Artificial metabolic cells for biomanufacturing of bio-based chiral fine chemicals

One of the major challenges of sustainable chemistry is expanding the palette of bio-based chemicals that can replace, or at least ameliorate, the exploitation of fuel-based chemicals. Cell-free metabolic engineering using soluble enzymes is an emerging and versatile approach that seeks to increase the selectivity and productivity of chemical biomanufacturing processes. However, soluble and isolated enzymes present major issues in terms of efficiency, stability and re-usability that hamper industrial applications. To solve these problems, enzymes can be rationally immobilized on smart materials resulting in robust, efficient and self-sufficient heterogeneous biocatalysts, but immobilization is still restricted to simple enzyme cascades. METACELL mission is to develop self-sufficient artificial metabolic cells (AMCs) by immobilizing complex metabolic networks on hierarchical porous materials. To this aim, the solid surfaces must play an active role in the chemical process rather than just being the mere immobilization support. This integrative proposal will exploit protein engineering, surface chemistry, bio-organic chemistry and protein immobilization tools for the successful development of 1) a cell-free artificial metabolism, 2) innovative engineering tools to modify both enzyme and material surfaces and 3) continuous synthesis of industrially relevant fine chemicals catalyzed by AMCs packed into flow reactors. The resulting technology of METACELL will serve as a prototyping platform to test artificial biosynthetic pathways with application in combinatorial chemistry (e.g drug discovery). METACELL may also offer long-term solutions for the on-demand production of drugs at the point of care In addition to the technological outputs, METACELL will also provide essential information to understand how the spatial organization of multi-enzyme systems affect the performance of in vitro biosynthetic pathways confined into artificial chassis (solid materials)
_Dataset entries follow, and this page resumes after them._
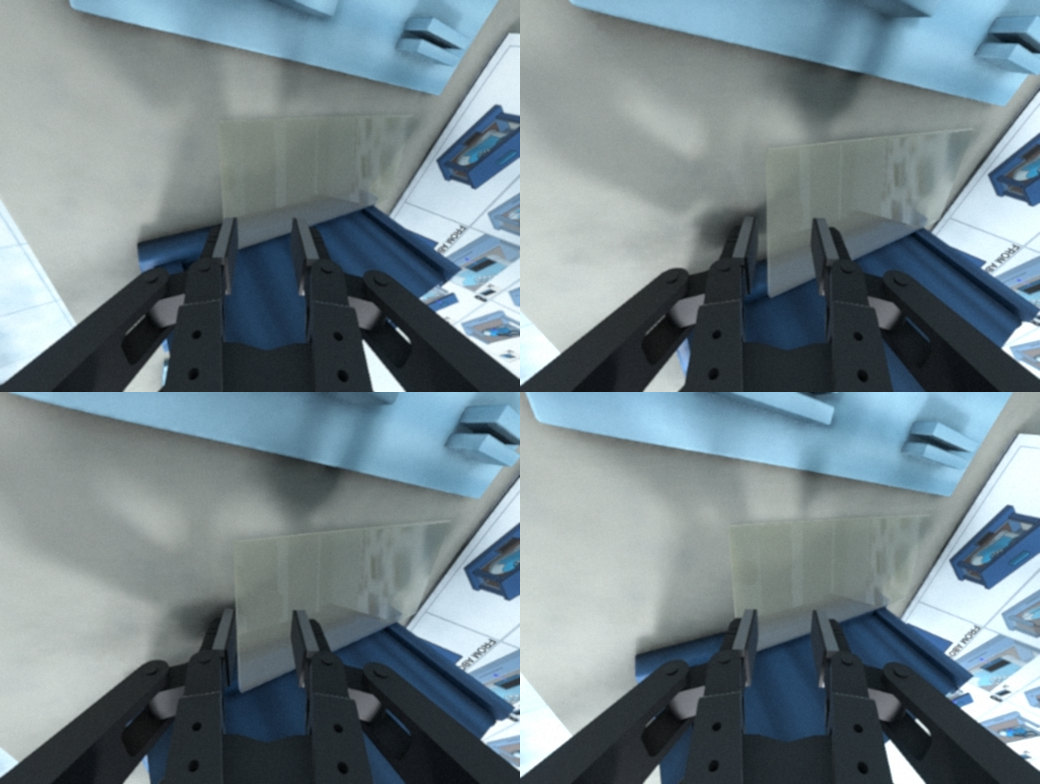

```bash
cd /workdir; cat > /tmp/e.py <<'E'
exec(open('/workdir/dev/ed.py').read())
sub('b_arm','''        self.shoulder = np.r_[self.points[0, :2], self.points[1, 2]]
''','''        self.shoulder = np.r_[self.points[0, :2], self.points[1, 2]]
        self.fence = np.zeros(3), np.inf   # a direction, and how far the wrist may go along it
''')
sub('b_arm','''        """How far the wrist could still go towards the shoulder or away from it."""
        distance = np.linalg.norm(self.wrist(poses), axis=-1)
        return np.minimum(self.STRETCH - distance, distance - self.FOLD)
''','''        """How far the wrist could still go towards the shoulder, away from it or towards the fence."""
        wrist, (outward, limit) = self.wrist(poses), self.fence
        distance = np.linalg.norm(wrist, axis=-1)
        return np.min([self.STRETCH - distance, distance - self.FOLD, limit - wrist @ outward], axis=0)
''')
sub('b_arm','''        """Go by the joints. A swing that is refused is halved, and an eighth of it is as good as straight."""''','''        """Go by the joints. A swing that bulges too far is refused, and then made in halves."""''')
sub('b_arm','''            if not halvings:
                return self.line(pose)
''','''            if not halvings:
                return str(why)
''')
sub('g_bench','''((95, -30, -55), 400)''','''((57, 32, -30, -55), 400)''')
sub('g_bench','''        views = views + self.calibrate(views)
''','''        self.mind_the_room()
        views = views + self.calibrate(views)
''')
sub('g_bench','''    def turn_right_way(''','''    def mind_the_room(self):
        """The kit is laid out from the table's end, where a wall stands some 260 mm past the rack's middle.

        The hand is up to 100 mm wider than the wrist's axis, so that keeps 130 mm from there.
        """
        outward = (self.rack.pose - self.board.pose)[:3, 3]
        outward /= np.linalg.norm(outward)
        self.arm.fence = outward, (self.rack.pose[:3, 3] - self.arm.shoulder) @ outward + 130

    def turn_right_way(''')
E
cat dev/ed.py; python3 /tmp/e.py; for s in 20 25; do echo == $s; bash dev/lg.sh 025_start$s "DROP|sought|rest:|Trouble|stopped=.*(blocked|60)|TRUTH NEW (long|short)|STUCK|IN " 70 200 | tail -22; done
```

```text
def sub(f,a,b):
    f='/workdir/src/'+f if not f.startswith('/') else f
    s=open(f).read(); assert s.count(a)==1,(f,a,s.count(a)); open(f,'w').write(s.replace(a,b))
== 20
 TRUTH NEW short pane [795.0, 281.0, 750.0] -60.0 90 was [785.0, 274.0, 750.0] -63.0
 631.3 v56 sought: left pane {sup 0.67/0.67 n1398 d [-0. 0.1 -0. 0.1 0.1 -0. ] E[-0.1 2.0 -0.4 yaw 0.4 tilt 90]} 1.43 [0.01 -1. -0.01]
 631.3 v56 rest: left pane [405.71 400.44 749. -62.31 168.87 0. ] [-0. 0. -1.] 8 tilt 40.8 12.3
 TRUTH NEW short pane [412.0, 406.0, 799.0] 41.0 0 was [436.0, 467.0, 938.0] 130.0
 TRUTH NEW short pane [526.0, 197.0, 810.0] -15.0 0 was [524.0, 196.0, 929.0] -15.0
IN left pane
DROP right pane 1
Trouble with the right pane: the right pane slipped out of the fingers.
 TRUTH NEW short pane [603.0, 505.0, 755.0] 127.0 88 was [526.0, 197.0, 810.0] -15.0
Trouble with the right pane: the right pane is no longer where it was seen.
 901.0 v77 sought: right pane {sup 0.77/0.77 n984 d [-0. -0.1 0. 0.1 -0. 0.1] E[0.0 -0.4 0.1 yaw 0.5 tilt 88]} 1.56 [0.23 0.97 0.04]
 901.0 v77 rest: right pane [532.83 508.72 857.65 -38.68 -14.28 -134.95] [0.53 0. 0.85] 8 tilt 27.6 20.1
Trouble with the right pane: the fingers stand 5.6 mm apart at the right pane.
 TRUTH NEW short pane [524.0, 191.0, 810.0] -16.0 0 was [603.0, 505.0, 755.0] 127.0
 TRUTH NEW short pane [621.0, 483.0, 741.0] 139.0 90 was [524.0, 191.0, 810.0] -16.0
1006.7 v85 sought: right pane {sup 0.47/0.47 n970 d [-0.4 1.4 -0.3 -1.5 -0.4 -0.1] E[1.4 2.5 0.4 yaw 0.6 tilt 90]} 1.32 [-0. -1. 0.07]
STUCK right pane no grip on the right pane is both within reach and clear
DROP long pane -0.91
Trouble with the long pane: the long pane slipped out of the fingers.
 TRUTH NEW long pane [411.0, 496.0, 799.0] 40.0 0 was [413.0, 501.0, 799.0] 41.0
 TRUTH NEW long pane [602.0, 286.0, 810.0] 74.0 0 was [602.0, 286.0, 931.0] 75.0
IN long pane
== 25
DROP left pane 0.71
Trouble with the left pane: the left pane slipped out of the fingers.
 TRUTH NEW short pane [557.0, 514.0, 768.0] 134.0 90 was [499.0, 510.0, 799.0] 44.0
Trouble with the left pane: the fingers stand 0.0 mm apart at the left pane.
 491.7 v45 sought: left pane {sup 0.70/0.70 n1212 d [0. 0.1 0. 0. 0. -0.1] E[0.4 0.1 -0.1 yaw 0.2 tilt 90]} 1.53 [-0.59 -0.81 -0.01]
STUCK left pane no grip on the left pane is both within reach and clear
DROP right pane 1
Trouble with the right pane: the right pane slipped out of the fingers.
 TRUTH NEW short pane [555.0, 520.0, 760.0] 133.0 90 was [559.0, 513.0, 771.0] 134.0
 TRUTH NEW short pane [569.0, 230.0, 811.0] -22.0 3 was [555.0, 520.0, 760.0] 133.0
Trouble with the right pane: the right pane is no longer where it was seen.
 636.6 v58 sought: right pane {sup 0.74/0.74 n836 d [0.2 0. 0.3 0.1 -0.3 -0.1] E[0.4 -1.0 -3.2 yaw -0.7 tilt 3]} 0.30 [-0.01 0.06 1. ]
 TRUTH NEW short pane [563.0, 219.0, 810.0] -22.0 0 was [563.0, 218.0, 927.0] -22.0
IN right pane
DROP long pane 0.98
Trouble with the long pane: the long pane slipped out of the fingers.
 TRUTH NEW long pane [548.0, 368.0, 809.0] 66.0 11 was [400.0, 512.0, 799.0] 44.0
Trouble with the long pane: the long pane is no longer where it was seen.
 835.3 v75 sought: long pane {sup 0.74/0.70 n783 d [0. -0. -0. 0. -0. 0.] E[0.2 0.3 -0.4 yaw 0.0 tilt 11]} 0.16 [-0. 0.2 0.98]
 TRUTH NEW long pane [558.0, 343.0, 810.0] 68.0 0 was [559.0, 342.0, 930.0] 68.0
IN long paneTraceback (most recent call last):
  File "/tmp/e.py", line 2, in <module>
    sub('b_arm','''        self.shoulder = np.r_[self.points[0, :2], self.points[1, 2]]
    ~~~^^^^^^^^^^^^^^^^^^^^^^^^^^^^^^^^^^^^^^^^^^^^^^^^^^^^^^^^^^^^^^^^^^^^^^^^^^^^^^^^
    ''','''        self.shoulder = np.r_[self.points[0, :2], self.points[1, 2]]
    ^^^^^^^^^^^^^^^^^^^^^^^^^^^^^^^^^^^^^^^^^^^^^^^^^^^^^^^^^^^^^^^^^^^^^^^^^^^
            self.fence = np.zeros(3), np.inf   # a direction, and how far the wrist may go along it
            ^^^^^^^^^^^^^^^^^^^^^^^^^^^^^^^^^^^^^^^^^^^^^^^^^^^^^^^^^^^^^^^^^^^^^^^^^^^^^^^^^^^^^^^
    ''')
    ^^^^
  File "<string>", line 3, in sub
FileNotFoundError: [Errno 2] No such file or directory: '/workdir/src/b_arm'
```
During the first 30 months of METACELL we have successfully implemented a modular cell-free metabolism to transform simple raw materials into -hydroxy acids using free enzymes. The surfaces of some of these enzymes have been engineered to control their orientation when immobilized on porous materials, aiming at maximizing the activity and stability of the resulting heterogeneous biocatalysts. Through this approach, we have elicited the most suitable regions through which these enzymes must be immobilized to achieve a high stabilization without reducing their catalytic efficiency. Besides controlling the enzyme orientation, we have also controlled the spatial organization of multi-enzyme systems co-immobilized on the same carrier. Remarkably, we have observed that the spatial arrangement of up to 5 enzymes across the porous surface of microbeads has a terrific impact on the overall kinetic behavior of the biosynthetic cascade catalyzed by that heterogeneous multi-enzyme system. Finally, we have also co-localized enzymes and cofactors within the same porous carrier, demonstrating that the confined cofactors are available for and used by the co-immobilized enzymes. We deeply study this phenomenon through time-lapse fluorescence microscopy and image analytics to understand the thermodynamics and kinetics that rule the interactions between the co-immobilized enzymes and cofactors. Through this approach, we show our capacity to fabricate self-sufficient heterogeneous biocatalysts that require no exogenous cofactor supply as both enzymes and cofactors are confined into the solid phase. All in all, we have set the basis to co-immobilize several enzymes and cofactors on porous materials to fabricate artificial metabolic cells that involve a complex enzymatic network. Until now, we have illustrated this concept with a minimalist system where two co-immobilized enzymes and one cofactor have been re-used in consecutive batch cycles but also integrated into different architectures (membranes, packed-bed reactors, and monoliths) for the continuous production of fine chemicals (i.enantiopurere -hydroxy acids) without exogenous addition of costly cofactors (i.e NADH).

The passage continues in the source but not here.